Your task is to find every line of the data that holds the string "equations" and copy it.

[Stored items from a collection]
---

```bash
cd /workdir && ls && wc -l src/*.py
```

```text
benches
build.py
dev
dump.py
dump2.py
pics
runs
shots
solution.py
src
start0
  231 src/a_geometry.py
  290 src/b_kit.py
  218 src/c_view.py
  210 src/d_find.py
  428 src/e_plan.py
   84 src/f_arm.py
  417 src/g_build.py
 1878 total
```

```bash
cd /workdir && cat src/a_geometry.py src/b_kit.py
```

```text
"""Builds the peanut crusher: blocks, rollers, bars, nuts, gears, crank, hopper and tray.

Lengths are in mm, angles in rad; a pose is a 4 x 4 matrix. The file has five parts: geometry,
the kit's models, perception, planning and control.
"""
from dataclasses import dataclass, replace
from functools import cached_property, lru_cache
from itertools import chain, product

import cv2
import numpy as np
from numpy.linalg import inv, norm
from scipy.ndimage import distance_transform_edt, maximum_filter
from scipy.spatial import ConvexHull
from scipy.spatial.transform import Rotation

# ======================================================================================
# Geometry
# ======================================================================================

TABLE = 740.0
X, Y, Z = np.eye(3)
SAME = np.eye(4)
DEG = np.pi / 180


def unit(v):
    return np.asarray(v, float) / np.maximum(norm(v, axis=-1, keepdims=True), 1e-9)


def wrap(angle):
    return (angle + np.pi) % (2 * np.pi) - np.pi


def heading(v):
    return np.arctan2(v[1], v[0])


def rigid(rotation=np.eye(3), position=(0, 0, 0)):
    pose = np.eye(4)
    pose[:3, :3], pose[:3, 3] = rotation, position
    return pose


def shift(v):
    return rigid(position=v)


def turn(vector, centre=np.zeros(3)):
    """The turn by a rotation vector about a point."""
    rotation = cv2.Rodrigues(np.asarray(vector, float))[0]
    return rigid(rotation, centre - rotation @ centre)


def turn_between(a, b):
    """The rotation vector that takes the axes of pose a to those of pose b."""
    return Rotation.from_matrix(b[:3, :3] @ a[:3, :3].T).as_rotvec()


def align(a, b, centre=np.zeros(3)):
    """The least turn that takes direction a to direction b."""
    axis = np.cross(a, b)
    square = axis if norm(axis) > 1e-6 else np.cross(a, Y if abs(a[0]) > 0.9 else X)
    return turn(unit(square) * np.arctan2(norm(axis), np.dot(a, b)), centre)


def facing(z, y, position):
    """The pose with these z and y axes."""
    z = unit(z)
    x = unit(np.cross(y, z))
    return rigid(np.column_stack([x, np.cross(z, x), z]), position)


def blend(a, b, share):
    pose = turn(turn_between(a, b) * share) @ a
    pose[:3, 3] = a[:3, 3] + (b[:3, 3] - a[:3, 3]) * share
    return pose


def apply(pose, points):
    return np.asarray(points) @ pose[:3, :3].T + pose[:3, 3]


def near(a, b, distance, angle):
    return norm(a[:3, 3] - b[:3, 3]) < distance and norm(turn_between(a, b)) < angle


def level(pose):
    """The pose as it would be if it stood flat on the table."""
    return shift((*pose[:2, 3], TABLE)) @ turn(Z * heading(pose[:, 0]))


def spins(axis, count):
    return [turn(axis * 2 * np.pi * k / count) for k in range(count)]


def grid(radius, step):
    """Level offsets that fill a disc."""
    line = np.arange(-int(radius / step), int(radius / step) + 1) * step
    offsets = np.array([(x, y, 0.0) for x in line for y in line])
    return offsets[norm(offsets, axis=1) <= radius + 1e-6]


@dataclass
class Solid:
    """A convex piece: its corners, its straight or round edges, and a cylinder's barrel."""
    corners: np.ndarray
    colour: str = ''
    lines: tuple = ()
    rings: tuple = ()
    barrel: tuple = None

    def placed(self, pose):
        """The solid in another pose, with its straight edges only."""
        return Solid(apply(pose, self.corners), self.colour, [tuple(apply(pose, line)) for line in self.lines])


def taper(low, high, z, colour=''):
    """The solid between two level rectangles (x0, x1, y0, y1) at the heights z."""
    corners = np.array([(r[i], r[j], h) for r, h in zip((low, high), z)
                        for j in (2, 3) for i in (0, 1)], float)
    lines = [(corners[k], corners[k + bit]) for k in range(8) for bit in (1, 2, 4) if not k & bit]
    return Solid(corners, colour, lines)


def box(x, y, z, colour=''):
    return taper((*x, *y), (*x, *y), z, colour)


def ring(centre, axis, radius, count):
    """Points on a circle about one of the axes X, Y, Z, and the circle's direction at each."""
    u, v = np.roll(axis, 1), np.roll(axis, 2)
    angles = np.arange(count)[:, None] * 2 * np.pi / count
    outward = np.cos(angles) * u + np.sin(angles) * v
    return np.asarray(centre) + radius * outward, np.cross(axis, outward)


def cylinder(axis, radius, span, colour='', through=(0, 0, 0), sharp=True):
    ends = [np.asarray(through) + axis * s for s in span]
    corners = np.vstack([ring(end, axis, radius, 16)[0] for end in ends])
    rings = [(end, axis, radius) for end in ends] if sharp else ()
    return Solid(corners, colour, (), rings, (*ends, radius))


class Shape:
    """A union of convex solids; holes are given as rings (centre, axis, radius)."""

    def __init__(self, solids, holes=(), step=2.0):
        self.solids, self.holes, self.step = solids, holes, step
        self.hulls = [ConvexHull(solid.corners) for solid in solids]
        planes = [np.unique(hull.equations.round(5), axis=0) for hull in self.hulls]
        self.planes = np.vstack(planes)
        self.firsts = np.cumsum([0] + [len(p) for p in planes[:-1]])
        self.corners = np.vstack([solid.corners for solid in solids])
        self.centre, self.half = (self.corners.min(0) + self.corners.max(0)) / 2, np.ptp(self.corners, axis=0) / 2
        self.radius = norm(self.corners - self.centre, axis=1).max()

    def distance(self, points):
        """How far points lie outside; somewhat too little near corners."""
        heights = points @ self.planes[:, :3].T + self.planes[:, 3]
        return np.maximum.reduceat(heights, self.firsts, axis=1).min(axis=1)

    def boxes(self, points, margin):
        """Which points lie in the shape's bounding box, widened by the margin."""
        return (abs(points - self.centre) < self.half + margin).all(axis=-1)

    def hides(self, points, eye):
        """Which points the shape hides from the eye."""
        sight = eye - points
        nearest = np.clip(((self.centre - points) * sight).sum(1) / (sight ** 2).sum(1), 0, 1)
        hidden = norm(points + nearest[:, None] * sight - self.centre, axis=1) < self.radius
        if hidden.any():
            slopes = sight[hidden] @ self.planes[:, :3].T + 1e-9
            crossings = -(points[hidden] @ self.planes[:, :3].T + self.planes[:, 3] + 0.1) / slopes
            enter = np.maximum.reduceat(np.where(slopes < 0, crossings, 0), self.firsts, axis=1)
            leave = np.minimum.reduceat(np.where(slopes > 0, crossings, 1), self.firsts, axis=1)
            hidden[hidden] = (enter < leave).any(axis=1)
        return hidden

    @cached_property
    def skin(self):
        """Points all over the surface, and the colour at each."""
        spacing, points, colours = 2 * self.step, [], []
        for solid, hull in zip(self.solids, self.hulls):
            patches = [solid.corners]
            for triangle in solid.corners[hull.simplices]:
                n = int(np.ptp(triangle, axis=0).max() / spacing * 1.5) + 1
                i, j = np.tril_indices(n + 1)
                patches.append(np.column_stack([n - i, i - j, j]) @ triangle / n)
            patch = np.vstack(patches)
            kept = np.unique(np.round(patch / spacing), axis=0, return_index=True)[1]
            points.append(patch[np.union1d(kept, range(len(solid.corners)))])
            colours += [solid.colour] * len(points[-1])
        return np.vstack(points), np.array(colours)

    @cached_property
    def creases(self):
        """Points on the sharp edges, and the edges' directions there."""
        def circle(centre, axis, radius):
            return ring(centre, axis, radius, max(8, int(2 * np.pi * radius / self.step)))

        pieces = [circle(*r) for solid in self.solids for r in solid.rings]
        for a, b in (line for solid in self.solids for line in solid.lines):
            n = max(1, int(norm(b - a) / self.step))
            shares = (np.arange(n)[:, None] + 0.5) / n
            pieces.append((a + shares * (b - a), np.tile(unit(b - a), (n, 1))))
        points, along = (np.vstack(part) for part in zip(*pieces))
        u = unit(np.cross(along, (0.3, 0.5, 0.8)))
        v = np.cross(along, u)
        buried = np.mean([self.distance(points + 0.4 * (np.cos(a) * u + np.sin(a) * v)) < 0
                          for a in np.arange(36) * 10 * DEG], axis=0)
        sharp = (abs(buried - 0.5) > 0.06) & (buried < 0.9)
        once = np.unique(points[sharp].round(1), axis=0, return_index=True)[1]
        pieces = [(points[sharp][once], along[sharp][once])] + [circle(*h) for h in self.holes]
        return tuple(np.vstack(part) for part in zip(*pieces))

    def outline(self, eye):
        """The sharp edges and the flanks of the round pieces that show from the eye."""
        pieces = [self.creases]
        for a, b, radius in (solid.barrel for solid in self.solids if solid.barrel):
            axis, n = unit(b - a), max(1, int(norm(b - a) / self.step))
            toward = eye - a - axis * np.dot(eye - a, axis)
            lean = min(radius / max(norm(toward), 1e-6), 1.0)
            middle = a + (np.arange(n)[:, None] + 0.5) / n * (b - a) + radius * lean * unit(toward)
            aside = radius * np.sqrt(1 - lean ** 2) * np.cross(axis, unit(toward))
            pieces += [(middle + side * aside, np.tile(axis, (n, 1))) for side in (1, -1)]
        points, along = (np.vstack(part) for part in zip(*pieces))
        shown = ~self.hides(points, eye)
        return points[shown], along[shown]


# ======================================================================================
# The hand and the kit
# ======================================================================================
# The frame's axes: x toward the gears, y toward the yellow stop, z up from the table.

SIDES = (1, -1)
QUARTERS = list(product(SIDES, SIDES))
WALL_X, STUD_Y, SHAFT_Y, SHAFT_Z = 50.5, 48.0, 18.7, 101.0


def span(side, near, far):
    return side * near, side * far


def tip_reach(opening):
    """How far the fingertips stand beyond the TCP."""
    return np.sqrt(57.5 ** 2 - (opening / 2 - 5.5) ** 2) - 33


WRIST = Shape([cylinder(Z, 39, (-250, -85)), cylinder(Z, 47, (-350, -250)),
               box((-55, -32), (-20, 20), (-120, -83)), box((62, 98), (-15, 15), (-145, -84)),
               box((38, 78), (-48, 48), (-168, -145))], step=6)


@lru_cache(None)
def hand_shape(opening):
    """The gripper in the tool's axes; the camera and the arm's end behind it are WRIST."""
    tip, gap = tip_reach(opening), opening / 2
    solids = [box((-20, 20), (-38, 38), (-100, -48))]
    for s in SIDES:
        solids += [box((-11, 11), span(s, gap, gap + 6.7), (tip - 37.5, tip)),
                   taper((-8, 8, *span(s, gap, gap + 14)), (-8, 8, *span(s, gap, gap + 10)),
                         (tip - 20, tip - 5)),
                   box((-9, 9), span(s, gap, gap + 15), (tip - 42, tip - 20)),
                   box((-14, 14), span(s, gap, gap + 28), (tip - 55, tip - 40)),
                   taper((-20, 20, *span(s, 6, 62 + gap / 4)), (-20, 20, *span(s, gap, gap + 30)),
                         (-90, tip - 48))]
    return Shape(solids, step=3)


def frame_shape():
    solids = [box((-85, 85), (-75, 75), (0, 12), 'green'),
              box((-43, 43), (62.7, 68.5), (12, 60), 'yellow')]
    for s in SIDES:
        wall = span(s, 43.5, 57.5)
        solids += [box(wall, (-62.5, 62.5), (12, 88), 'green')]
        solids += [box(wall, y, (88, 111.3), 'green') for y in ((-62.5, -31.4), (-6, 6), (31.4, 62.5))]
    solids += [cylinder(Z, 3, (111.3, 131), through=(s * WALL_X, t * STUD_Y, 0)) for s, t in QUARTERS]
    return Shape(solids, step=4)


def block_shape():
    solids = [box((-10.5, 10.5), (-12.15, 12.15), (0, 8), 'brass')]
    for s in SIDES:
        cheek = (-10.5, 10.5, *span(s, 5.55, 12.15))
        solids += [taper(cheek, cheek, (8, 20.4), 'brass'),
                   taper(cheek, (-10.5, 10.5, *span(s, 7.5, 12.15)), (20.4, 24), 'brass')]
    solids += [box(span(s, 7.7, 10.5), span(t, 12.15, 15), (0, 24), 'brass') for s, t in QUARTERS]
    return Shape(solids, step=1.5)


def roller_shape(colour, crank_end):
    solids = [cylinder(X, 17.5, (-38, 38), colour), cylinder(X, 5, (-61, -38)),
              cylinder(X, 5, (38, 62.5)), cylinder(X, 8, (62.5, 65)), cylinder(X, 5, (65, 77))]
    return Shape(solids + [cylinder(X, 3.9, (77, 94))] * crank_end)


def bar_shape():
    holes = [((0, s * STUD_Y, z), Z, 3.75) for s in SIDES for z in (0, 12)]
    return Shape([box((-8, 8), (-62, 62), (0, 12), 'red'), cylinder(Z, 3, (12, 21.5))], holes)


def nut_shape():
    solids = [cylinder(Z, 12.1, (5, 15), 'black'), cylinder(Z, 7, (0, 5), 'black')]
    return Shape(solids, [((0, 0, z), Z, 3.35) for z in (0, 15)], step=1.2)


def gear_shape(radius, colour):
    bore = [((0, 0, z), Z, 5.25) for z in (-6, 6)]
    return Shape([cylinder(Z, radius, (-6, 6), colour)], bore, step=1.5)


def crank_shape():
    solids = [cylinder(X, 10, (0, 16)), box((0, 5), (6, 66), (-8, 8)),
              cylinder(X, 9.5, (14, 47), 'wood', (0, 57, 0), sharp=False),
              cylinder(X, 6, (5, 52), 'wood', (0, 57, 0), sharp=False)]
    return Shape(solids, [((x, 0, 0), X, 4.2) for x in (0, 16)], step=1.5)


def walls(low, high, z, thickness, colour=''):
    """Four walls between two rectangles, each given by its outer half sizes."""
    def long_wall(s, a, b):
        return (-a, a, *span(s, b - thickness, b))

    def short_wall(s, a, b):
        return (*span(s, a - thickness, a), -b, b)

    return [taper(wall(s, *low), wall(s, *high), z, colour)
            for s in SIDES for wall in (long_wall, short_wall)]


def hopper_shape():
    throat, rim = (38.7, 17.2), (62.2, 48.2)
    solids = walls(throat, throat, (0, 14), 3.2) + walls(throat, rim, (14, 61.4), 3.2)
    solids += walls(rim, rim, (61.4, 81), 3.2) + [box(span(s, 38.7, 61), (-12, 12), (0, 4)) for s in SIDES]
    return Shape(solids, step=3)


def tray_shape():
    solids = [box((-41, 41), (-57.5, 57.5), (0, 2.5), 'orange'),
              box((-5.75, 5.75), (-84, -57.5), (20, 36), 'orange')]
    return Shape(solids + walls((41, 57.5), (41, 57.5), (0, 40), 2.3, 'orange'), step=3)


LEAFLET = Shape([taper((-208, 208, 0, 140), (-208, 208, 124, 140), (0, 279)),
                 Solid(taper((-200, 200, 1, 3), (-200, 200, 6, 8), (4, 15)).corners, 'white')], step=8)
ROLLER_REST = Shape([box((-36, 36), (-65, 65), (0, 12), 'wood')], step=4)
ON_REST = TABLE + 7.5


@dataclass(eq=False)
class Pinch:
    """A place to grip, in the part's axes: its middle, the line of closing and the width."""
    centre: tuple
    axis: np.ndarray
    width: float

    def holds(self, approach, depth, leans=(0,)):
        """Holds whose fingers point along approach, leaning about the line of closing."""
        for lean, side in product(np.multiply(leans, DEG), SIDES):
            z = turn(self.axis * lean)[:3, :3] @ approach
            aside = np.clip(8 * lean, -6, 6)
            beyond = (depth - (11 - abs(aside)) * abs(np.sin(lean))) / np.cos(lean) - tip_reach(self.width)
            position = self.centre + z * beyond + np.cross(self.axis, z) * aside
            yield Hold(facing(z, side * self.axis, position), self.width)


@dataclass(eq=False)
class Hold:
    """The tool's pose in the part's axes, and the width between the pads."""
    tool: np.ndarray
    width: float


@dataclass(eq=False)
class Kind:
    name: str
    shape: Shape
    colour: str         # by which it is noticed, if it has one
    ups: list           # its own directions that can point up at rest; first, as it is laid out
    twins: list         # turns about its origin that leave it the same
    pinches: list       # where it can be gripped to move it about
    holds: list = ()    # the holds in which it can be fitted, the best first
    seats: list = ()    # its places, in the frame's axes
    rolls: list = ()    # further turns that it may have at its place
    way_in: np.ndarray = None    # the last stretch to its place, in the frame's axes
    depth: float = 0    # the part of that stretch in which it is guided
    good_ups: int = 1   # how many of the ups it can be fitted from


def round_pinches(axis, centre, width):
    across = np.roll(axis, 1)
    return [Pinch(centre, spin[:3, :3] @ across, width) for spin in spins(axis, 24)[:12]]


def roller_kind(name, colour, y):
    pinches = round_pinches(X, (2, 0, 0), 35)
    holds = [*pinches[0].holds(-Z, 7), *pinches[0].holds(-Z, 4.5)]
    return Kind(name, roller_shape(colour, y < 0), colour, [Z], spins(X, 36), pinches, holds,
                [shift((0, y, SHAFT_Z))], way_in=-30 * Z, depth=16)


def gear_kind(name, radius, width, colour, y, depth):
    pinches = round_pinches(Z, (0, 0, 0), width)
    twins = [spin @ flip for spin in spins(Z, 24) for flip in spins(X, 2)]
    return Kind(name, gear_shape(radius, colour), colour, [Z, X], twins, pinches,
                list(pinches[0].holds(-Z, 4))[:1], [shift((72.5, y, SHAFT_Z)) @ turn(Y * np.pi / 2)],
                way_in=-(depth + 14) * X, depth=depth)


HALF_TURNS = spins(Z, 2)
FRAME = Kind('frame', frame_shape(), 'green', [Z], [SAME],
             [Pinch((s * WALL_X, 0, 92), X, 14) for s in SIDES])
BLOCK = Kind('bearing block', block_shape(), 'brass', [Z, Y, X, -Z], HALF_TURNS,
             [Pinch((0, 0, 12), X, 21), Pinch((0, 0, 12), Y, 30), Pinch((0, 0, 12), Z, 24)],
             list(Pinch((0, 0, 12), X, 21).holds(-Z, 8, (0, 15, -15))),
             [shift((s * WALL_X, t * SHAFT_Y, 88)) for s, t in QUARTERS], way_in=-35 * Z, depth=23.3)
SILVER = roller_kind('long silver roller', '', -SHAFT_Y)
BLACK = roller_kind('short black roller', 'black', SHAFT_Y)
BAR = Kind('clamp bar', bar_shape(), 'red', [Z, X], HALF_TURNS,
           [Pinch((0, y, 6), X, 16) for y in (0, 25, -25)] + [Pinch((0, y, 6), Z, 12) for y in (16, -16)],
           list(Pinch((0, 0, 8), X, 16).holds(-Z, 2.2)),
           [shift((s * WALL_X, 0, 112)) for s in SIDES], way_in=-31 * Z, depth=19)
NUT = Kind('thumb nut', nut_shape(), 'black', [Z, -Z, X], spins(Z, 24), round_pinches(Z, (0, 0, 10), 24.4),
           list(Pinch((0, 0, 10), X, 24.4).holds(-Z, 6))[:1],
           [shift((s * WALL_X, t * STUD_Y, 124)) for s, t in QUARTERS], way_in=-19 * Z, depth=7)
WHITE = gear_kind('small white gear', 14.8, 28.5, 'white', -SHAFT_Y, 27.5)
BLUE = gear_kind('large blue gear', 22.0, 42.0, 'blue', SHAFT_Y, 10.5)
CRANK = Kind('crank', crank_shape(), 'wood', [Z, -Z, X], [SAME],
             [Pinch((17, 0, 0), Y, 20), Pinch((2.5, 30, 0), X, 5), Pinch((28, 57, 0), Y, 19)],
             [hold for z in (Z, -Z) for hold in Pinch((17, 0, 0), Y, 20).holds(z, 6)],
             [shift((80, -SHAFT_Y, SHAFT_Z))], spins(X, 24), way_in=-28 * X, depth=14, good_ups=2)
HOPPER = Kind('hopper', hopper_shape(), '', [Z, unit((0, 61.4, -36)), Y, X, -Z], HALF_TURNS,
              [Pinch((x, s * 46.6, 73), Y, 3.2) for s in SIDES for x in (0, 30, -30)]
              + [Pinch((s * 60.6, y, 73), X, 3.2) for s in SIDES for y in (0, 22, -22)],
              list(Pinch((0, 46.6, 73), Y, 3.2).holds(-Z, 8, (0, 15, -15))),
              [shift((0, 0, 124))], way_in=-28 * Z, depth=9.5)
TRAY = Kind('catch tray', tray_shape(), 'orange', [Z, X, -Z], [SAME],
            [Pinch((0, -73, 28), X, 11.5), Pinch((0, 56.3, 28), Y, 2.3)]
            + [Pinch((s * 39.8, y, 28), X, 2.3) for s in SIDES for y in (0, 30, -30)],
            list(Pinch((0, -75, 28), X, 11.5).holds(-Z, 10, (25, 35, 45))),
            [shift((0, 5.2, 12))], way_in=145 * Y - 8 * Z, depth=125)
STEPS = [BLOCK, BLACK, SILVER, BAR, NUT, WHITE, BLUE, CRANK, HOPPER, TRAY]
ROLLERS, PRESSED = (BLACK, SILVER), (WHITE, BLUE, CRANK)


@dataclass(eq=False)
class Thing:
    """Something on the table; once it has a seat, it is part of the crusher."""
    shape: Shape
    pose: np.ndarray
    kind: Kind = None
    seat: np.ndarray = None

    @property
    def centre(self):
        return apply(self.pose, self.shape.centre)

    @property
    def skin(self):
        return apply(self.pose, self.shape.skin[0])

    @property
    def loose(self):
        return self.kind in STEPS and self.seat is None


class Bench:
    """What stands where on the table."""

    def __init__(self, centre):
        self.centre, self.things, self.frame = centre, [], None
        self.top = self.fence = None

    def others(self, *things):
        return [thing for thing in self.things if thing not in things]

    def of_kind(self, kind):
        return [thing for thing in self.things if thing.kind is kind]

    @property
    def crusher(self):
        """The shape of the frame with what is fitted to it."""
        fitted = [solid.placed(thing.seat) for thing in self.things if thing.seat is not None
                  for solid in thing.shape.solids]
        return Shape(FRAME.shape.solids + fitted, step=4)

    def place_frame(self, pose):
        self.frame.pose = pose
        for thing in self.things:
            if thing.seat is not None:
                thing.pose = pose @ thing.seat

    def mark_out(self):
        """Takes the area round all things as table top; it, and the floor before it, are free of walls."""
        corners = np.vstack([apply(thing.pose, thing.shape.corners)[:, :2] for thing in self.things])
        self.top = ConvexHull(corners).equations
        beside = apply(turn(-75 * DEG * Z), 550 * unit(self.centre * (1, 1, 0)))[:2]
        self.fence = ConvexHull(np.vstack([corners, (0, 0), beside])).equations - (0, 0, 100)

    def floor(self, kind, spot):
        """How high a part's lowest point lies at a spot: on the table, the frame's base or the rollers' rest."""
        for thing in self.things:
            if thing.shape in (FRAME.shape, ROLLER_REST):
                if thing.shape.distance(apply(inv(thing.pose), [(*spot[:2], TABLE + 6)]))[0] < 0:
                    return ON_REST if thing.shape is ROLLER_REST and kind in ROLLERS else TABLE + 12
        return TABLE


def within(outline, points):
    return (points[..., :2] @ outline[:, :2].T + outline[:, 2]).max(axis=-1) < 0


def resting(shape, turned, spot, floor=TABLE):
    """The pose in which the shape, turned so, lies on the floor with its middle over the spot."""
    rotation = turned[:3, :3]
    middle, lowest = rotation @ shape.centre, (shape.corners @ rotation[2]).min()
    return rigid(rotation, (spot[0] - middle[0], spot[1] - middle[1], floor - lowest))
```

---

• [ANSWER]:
        planes = [np.unique(hull.equations.round(5), axis=0) for hull in self.hulls]
        self.top = ConvexHull(corners).equations
        self.fence = ConvexHull(np.vstack([corners, (0, 0), beside])).equations - (0, 0, 100)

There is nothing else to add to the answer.